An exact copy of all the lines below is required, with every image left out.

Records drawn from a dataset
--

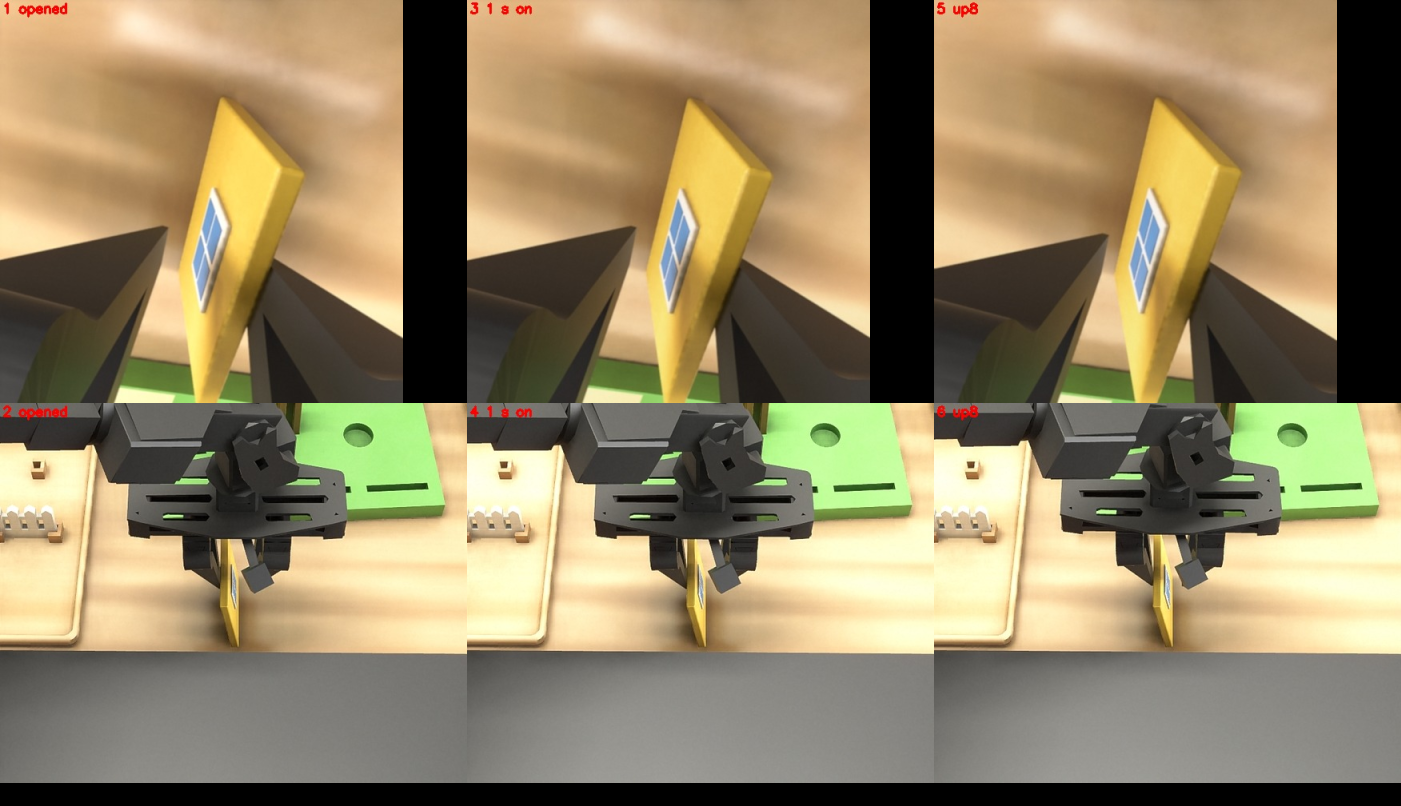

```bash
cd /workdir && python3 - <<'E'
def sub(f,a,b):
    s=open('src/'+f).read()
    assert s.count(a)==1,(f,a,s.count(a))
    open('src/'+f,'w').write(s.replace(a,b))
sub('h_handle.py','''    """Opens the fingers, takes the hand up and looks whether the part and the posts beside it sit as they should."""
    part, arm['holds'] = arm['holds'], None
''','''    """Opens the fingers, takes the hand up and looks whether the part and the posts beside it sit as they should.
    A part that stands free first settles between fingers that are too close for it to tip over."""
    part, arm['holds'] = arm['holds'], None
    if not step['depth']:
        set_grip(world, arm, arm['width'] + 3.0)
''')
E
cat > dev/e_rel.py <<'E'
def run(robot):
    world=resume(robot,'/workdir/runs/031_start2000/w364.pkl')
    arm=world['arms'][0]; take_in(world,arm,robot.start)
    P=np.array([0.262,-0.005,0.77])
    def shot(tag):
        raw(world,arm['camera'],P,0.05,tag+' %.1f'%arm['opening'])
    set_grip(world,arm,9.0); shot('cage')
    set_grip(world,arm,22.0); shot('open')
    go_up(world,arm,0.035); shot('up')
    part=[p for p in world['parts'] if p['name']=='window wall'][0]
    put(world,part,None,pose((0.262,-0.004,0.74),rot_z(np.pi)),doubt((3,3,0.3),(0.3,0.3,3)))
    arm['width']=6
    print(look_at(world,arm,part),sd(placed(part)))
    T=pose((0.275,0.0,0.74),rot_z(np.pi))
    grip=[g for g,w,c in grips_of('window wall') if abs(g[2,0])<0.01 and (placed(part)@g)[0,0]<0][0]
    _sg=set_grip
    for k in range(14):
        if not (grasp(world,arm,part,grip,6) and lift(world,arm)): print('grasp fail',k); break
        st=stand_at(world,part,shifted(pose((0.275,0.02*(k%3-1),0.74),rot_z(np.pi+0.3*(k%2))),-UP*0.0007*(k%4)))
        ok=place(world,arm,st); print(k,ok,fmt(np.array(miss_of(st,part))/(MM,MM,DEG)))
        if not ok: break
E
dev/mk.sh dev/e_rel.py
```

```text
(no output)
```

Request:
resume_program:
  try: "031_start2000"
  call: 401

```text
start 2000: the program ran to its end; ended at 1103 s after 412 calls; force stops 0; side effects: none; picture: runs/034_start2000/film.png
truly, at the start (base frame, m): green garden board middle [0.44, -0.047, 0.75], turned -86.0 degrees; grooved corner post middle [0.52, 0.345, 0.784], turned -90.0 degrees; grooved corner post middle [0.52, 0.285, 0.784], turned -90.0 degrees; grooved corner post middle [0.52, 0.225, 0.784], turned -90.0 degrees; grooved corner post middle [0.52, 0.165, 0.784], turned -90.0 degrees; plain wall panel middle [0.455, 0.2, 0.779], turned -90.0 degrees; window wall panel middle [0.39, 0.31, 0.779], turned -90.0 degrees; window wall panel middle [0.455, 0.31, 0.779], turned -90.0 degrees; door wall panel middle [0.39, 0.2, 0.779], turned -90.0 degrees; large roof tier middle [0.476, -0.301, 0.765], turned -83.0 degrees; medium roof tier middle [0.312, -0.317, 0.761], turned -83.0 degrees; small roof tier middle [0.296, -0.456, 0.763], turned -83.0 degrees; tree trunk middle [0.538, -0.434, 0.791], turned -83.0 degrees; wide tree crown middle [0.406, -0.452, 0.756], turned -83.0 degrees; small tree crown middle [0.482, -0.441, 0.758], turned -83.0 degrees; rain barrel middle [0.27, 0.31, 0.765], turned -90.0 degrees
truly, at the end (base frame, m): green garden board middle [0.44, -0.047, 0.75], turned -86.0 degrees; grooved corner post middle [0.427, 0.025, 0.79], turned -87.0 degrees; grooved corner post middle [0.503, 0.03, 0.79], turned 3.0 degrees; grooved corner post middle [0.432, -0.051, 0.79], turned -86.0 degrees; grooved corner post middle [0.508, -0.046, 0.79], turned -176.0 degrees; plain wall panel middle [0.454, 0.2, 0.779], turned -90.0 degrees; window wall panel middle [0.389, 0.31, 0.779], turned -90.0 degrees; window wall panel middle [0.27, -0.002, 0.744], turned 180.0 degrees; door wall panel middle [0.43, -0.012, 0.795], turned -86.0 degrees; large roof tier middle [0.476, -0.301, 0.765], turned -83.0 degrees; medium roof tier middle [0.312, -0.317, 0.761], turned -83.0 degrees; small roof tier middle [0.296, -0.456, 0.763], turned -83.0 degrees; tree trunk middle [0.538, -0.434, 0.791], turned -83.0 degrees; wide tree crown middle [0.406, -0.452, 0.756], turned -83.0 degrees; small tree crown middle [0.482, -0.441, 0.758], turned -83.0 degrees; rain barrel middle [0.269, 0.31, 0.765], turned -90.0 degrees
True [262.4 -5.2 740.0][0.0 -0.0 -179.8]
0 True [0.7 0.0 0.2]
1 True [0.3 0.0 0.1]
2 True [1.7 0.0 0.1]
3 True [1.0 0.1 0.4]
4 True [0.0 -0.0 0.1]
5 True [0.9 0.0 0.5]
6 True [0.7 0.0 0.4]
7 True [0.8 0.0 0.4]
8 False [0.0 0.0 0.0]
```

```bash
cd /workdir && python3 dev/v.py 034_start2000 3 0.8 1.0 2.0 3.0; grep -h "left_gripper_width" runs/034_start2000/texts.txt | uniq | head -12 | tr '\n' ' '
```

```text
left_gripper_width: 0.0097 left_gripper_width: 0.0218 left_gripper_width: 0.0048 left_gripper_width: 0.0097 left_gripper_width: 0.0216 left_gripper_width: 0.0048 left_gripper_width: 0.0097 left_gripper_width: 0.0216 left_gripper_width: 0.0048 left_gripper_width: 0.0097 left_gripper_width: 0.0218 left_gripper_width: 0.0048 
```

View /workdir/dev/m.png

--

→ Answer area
```bash
cd /workdir && python3 - <<'E'
def sub(f,a,b):
    s=open('src/'+f).read()
    assert s.count(a)==1,(f,a,s.count(a))
    open('src/'+f,'w').write(s.replace(a,b))
sub('h_handle.py','''    """Opens the fingers, takes the hand up and looks whether the part and the posts beside it sit as they should."""
    part, arm['holds'] = arm['holds'], None
''','''    """Opens the fingers, takes the hand up and looks whether the part and the posts beside it sit as they should.
    A part that stands free first settles between fingers that are too close for it to tip over."""
    part, arm['holds'] = arm['holds'], None
    if not step['depth']:
        set_grip(world, arm, arm['width'] + 3.0)
''')
E
cat > dev/e_rel.py <<'E'
def run(robot):
    world=resume(robot,'/workdir/runs/031_start2000/w364.pkl')
    arm=world['arms'][0]; take_in(world,arm,robot.start)
    P=np.array([0.262,-0.005,0.77])
    def shot(tag):
        raw(world,arm['camera'],P,0.05,tag+' %.1f'%arm['opening'])
    set_grip(world,arm,9.0); shot('cage')
    set_grip(world,arm,22.0); shot('open')
    go_up(world,arm,0.035); shot('up')
    part=[p for p in world['parts'] if p['name']=='window wall'][0]
    put(world,part,None,pose((0.262,-0.004,0.74),rot_z(np.pi)),doubt((3,3,0.3),(0.3,0.3,3)))
    arm['width']=6
    print(look_at(world,arm,part),sd(placed(part)))
    T=pose((0.275,0.0,0.74),rot_z(np.pi))
    grip=[g for g,w,c in grips_of('window wall') if abs(g[2,0])<0.01 and (placed(part)@g)[0,0]<0][0]
    _sg=set_grip
    for k in range(14):
        if not (grasp(world,arm,part,grip,6) and lift(world,arm)): print('grasp fail',k); break
        st=stand_at(world,part,shifted(pose((0.275,0.02*(k%3-1),0.74),rot_z(np.pi+0.3*(k%2))),-UP*0.0007*(k%4)))
        ok=place(world,arm,st); print(k,ok,fmt(np.array(miss_of(st,part))/(MM,MM,DEG)))
        if not ok: break
E
dev/mk.sh dev/e_rel.py
```

```text
(no output)
```

Request:
resume_program:
  try: "031_start2000"
  call: 401

```text
start 2000: the program ran to its end; ended at 1103 s after 412 calls; force stops 0; side effects: none; picture: runs/034_start2000/film.png
truly, at the start (base frame, m): green garden board middle [0.44, -0.047, 0.75], turned -86.0 degrees; grooved corner post middle [0.52, 0.345, 0.784], turned -90.0 degrees; grooved corner post middle [0.52, 0.285, 0.784], turned -90.0 degrees; grooved corner post middle [0.52, 0.225, 0.784], turned -90.0 degrees; grooved corner post middle [0.52, 0.165, 0.784], turned -90.0 degrees; plain wall panel middle [0.455, 0.2, 0.779], turned -90.0 degrees; window wall panel middle [0.39, 0.31, 0.779], turned -90.0 degrees; window wall panel middle [0.455, 0.31, 0.779], turned -90.0 degrees; door wall panel middle [0.39, 0.2, 0.779], turned -90.0 degrees; large roof tier middle [0.476, -0.301, 0.765], turned -83.0 degrees; medium roof tier middle [0.312, -0.317, 0.761], turned -83.0 degrees; small roof tier middle [0.296, -0.456, 0.763], turned -83.0 degrees; tree trunk middle [0.538, -0.434, 0.791], turned -83.0 degrees; wide tree crown middle [0.406, -0.452, 0.756], turned -83.0 degrees; small tree crown middle [0.482, -0.441, 0.758], turned -83.0 degrees; rain barrel middle [0.27, 0.31, 0.765], turned -90.0 degrees
truly, at the end (base frame, m): green garden board middle [0.44, -0.047, 0.75], turned -86.0 degrees; grooved corner post middle [0.427, 0.025, 0.79], turned -87.0 degrees; grooved corner post middle [0.503, 0.03, 0.79], turned 3.0 degrees; grooved corner post middle [0.432, -0.051, 0.79], turned -86.0 degrees; grooved corner post middle [0.508, -0.046, 0.79], turned -176.0 degrees; plain wall panel middle [0.454, 0.2, 0.779], turned -90.0 degrees; window wall panel middle [0.389, 0.31, 0.779], turned -90.0 degrees; window wall panel middle [0.27, -0.002, 0.744], turned 180.0 degrees; door wall panel middle [0.43, -0.012, 0.795], turned -86.0 degrees; large roof tier middle [0.476, -0.301, 0.765], turned -83.0 degrees; medium roof tier middle [0.312, -0.317, 0.761], turned -83.0 degrees; small roof tier middle [0.296, -0.456, 0.763], turned -83.0 degrees; tree trunk middle [0.538, -0.434, 0.791], turned -83.0 degrees; wide tree crown middle [0.406, -0.452, 0.756], turned -83.0 degrees; small tree crown middle [0.482, -0.441, 0.758], turned -83.0 degrees; rain barrel middle [0.269, 0.31, 0.765], turned -90.0 degrees
True [262.4 -5.2 740.0][0.0 -0.0 -179.8]
0 True [0.7 0.0 0.2]
1 True [0.3 0.0 0.1]
2 True [1.7 0.0 0.1]
3 True [1.0 0.1 0.4]
4 True [0.0 -0.0 0.1]
5 True [0.9 0.0 0.5]
6 True [0.7 0.0 0.4]
7 True [0.8 0.0 0.4]
8 False [0.0 0.0 0.0]
```

```bash
cd /workdir && python3 dev/v.py 034_start2000 3 0.8 1.0 2.0 3.0; grep -h "left_gripper_width" runs/034_start2000/texts.txt | uniq | head -12 | tr '\n' ' '
```

```text
left_gripper_width: 0.0097 left_gripper_width: 0.0218 left_gripper_width: 0.0048 left_gripper_width: 0.0097 left_gripper_width: 0.0216 left_gripper_width: 0.0048 left_gripper_width: 0.0097 left_gripper_width: 0.0216 left_gripper_width: 0.0048 left_gripper_width: 0.0097 left_gripper_width: 0.0218 left_gripper_width: 0.0048 
```

View /workdir/dev/m.png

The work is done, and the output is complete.